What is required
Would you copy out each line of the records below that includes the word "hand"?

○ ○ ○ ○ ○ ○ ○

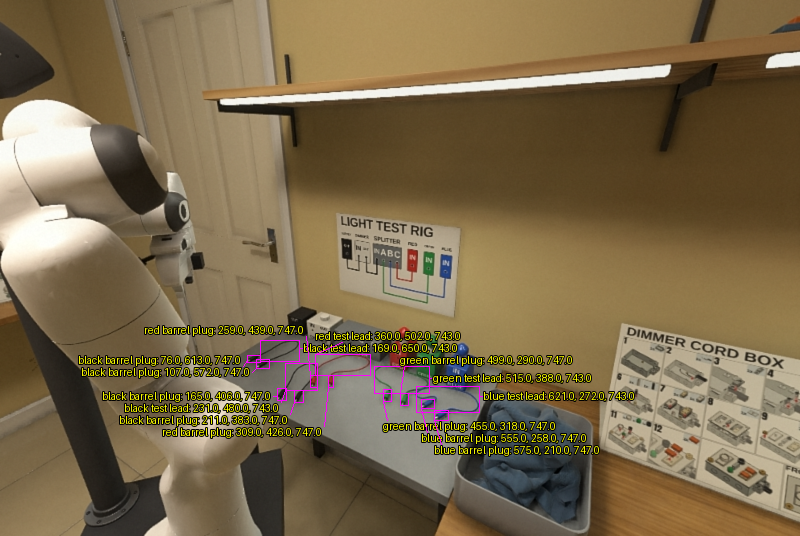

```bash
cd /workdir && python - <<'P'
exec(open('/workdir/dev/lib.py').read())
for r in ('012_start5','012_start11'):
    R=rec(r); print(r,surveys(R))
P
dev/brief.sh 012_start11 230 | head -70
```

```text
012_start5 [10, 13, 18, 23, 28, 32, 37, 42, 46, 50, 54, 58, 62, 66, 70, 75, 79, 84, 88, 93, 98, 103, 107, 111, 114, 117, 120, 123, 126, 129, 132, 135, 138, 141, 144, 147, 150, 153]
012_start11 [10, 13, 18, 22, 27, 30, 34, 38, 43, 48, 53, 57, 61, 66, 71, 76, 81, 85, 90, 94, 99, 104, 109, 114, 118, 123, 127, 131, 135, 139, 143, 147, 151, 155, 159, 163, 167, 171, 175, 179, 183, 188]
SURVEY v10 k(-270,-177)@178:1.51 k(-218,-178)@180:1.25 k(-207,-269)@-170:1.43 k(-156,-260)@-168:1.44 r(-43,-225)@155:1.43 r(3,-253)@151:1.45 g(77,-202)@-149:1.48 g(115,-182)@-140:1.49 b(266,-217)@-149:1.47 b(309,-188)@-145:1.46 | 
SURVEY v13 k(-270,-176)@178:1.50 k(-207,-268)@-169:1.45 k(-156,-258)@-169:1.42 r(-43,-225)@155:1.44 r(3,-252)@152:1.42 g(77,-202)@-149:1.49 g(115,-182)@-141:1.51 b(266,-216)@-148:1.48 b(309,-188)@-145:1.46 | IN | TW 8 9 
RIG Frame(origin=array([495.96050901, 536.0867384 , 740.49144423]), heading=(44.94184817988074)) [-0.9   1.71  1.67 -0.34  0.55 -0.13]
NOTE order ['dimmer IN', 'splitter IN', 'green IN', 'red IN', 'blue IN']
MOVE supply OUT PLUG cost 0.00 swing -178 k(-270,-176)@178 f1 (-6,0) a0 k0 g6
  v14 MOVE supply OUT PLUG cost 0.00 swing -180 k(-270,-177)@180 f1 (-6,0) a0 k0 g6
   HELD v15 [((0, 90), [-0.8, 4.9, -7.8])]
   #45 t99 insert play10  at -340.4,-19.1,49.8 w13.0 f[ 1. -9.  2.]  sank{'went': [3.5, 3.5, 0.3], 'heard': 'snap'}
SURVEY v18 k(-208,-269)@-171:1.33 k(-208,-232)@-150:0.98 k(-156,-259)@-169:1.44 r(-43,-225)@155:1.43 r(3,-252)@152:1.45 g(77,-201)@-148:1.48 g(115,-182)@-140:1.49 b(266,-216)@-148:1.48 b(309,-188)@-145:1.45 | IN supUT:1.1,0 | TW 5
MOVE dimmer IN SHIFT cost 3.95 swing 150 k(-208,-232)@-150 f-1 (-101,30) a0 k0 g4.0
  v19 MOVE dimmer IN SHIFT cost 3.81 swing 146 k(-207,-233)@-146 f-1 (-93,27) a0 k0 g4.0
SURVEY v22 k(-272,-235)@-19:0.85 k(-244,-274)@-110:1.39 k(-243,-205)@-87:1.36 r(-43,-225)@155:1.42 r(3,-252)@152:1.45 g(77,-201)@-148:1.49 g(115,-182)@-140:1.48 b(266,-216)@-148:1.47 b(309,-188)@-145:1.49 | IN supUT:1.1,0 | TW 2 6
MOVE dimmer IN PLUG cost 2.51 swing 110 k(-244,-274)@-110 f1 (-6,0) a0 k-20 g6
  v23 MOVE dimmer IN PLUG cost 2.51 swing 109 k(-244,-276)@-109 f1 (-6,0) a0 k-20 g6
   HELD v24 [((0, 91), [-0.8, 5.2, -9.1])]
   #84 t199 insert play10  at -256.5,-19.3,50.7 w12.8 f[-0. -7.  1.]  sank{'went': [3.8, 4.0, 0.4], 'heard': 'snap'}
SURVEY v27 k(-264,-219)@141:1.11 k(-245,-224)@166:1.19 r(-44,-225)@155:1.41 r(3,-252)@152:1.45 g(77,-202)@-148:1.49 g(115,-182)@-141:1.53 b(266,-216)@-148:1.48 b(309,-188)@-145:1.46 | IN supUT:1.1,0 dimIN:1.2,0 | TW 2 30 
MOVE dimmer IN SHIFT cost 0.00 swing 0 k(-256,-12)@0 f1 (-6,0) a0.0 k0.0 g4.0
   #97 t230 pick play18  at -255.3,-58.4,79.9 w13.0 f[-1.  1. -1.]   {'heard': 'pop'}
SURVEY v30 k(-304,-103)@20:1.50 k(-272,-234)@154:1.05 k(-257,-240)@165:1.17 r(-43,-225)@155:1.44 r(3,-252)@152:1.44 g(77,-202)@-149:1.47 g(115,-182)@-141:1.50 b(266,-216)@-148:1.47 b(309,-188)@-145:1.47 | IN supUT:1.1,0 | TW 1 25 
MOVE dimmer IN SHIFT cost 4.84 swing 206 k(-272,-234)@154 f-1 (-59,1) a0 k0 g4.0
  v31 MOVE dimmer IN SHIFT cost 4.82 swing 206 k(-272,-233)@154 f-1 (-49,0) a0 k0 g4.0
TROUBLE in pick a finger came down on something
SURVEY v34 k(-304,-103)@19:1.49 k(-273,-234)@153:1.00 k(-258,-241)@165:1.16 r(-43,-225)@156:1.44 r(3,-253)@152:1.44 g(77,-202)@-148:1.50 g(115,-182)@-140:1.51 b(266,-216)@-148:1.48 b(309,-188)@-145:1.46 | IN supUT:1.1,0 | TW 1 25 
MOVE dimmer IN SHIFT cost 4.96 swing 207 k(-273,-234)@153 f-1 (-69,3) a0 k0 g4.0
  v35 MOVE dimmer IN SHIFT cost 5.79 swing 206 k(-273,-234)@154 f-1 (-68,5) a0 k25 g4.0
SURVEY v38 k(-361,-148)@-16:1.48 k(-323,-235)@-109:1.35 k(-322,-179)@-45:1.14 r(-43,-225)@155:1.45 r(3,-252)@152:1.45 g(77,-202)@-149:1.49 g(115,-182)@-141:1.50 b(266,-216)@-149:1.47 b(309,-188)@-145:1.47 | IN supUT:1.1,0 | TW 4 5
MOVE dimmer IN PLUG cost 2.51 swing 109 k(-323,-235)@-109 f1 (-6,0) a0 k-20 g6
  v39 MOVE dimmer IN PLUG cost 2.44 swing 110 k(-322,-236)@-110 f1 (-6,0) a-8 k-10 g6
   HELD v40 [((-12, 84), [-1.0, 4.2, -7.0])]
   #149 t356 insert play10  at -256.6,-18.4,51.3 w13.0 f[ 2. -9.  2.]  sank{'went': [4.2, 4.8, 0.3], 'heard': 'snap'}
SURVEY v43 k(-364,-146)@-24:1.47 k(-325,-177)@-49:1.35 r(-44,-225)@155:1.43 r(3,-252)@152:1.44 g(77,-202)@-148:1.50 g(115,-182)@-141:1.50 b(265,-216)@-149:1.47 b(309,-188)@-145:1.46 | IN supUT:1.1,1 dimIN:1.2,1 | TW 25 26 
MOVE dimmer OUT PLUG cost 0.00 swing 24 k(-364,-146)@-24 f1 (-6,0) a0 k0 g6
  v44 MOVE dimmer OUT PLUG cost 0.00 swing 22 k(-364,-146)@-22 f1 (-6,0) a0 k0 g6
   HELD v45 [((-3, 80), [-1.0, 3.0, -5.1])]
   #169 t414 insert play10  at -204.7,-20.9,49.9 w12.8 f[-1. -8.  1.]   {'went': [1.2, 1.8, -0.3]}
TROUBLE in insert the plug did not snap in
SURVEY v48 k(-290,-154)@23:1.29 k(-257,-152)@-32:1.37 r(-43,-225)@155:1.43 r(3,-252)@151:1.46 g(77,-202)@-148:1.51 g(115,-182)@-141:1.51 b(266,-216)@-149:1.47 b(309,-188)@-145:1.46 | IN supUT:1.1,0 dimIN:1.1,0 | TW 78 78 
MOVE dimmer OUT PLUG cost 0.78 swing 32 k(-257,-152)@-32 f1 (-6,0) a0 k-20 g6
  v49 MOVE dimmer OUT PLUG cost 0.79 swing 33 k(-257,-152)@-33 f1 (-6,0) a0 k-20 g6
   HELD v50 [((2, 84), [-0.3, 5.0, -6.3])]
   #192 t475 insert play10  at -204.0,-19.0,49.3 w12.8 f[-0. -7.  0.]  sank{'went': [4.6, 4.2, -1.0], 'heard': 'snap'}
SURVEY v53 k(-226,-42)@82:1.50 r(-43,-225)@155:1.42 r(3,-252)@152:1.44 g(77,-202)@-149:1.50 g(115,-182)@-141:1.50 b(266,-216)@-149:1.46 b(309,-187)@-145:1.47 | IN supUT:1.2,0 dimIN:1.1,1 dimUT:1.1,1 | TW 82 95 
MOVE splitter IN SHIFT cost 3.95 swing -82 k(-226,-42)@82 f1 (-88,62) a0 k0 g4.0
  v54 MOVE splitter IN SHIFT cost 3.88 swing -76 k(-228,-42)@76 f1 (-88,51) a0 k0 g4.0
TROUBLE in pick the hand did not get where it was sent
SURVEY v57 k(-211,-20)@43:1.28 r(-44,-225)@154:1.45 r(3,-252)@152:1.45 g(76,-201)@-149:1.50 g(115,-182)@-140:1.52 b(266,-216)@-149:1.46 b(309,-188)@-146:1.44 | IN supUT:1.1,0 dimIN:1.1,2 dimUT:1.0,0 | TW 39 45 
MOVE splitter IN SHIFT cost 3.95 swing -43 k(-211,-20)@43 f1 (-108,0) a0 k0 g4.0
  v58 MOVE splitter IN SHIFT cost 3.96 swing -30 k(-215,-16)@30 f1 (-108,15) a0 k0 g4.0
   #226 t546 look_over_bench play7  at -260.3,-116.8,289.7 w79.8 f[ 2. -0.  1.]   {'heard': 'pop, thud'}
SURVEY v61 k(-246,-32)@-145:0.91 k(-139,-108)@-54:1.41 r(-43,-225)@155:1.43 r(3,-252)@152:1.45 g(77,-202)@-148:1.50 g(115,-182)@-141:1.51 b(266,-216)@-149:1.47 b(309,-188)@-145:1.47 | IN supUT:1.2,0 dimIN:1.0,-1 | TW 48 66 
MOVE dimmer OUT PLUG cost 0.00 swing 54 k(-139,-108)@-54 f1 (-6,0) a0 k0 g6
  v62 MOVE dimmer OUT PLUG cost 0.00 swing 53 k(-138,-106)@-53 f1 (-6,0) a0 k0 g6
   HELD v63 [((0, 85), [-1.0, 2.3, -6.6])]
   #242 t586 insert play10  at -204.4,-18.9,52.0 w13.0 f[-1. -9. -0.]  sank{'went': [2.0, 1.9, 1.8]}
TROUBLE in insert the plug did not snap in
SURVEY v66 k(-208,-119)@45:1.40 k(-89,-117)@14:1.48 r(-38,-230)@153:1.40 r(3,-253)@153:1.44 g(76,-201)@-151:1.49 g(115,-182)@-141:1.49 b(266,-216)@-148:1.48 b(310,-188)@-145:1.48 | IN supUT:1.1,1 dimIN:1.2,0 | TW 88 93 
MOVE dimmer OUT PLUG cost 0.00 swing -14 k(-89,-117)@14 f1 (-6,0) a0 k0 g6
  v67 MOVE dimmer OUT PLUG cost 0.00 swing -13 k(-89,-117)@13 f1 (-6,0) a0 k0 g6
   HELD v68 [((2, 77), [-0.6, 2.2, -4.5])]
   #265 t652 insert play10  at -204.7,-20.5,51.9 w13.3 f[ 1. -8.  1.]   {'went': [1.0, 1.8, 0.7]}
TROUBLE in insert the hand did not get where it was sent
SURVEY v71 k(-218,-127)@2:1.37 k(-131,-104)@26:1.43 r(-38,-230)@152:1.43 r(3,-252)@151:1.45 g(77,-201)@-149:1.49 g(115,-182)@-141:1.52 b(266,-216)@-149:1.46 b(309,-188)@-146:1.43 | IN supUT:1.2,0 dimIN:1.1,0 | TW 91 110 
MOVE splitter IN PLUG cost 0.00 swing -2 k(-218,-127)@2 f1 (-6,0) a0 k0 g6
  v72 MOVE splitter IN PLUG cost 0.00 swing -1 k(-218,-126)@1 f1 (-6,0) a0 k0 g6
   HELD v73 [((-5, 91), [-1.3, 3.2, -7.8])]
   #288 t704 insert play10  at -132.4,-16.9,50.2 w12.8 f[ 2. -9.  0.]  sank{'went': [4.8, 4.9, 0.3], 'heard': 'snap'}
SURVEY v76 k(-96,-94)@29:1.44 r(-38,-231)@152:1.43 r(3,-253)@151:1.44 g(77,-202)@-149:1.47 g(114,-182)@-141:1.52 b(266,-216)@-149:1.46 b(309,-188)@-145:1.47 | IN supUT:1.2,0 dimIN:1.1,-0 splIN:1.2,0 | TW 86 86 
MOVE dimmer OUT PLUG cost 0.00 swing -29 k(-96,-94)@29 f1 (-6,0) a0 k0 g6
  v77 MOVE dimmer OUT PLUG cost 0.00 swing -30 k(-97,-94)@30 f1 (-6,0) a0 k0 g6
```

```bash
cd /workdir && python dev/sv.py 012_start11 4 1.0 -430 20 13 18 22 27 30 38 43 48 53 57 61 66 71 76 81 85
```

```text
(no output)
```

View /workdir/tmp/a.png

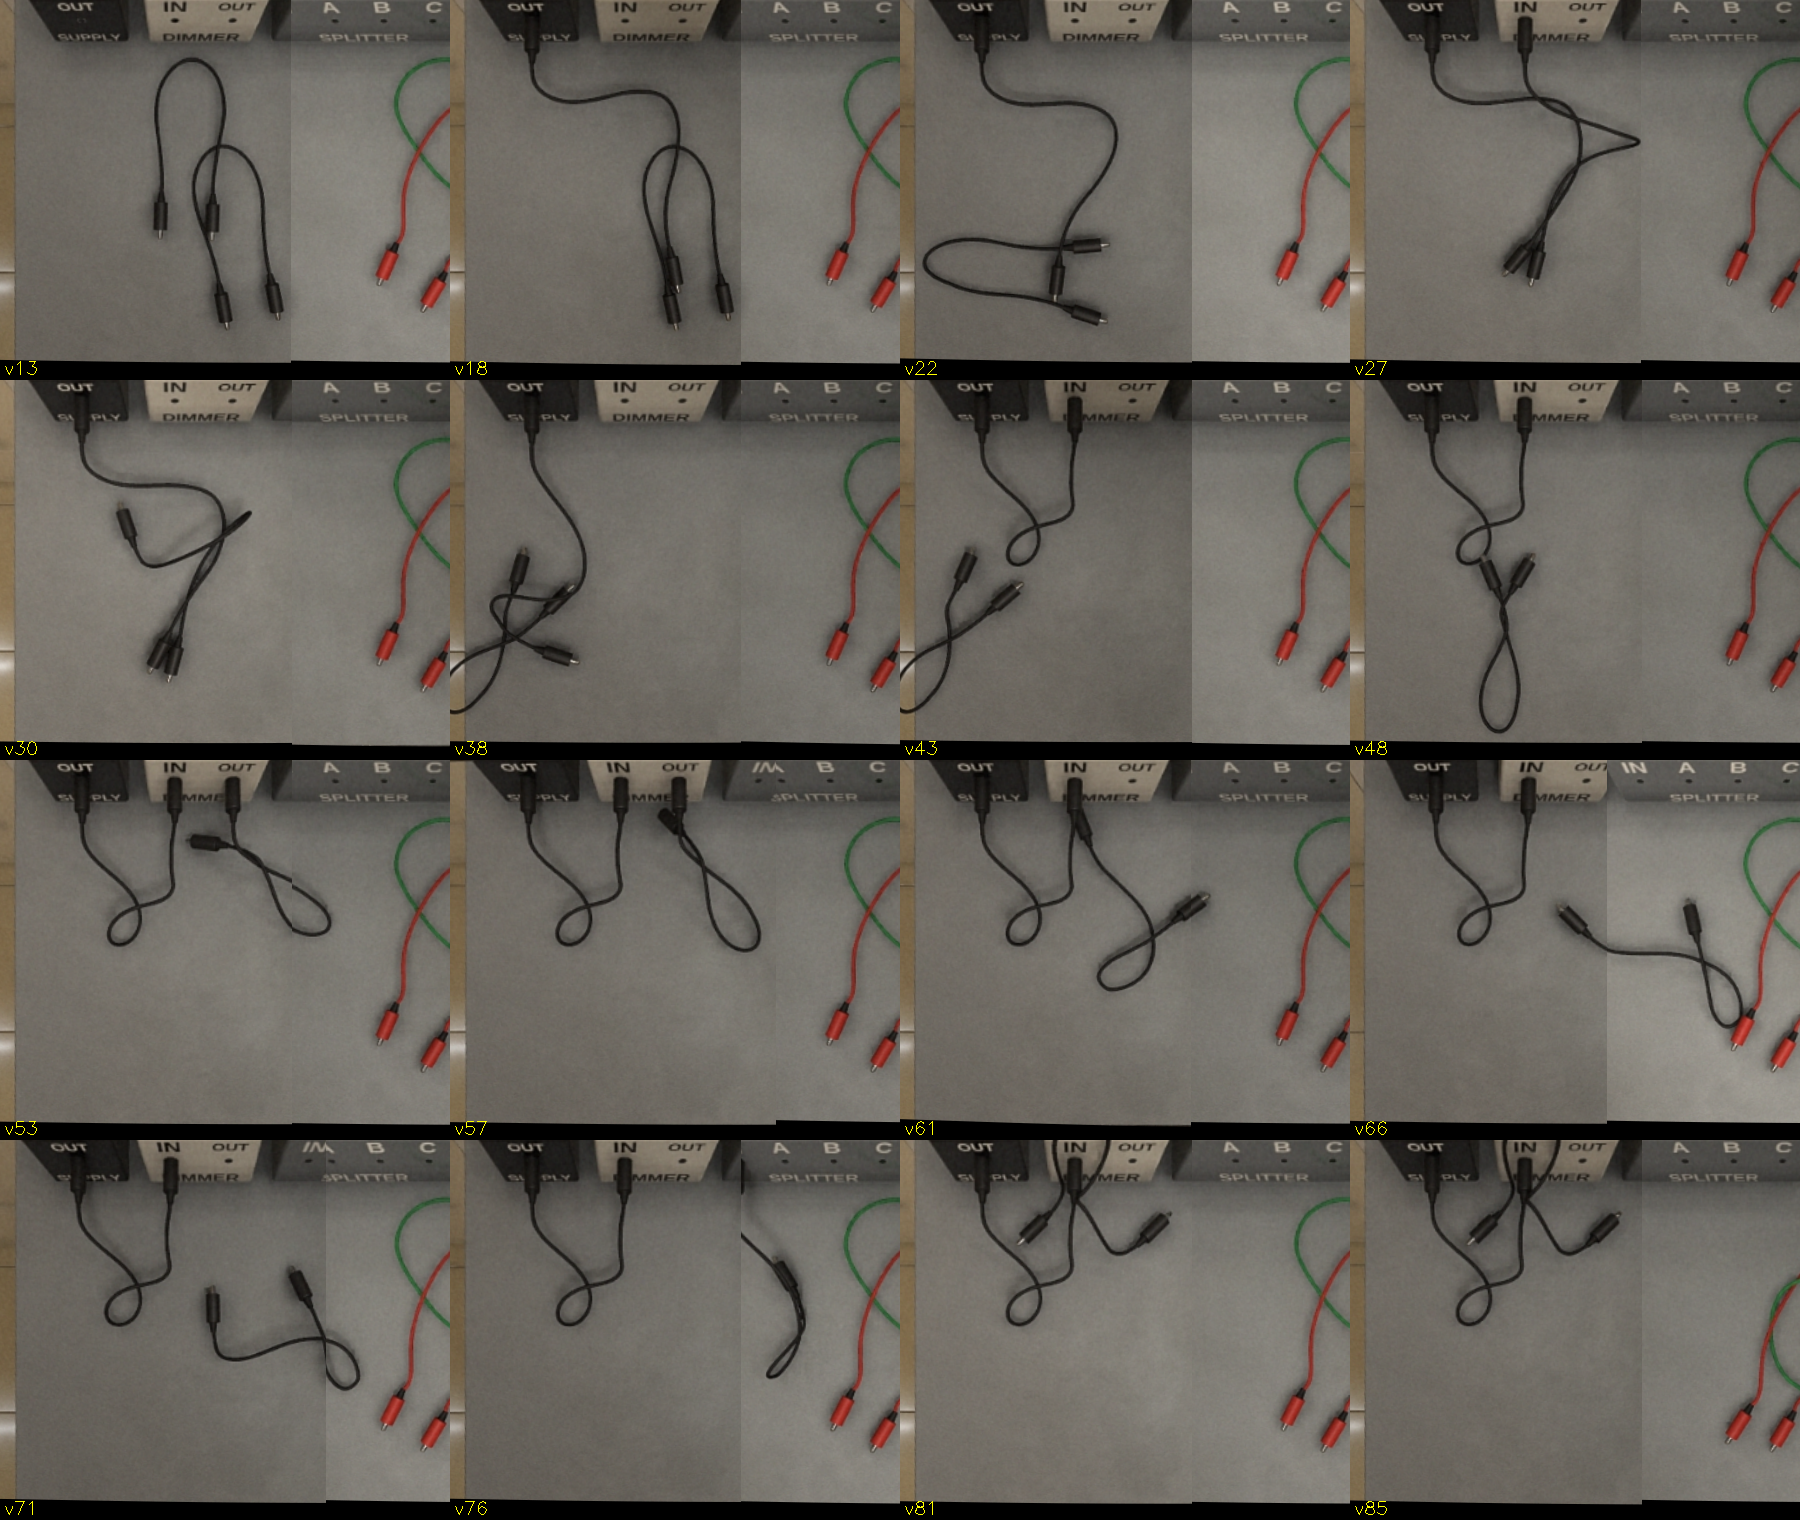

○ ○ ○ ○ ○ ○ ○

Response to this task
TROUBLE in pick the hand did not get where it was sent
TROUBLE in insert the hand did not get where it was sent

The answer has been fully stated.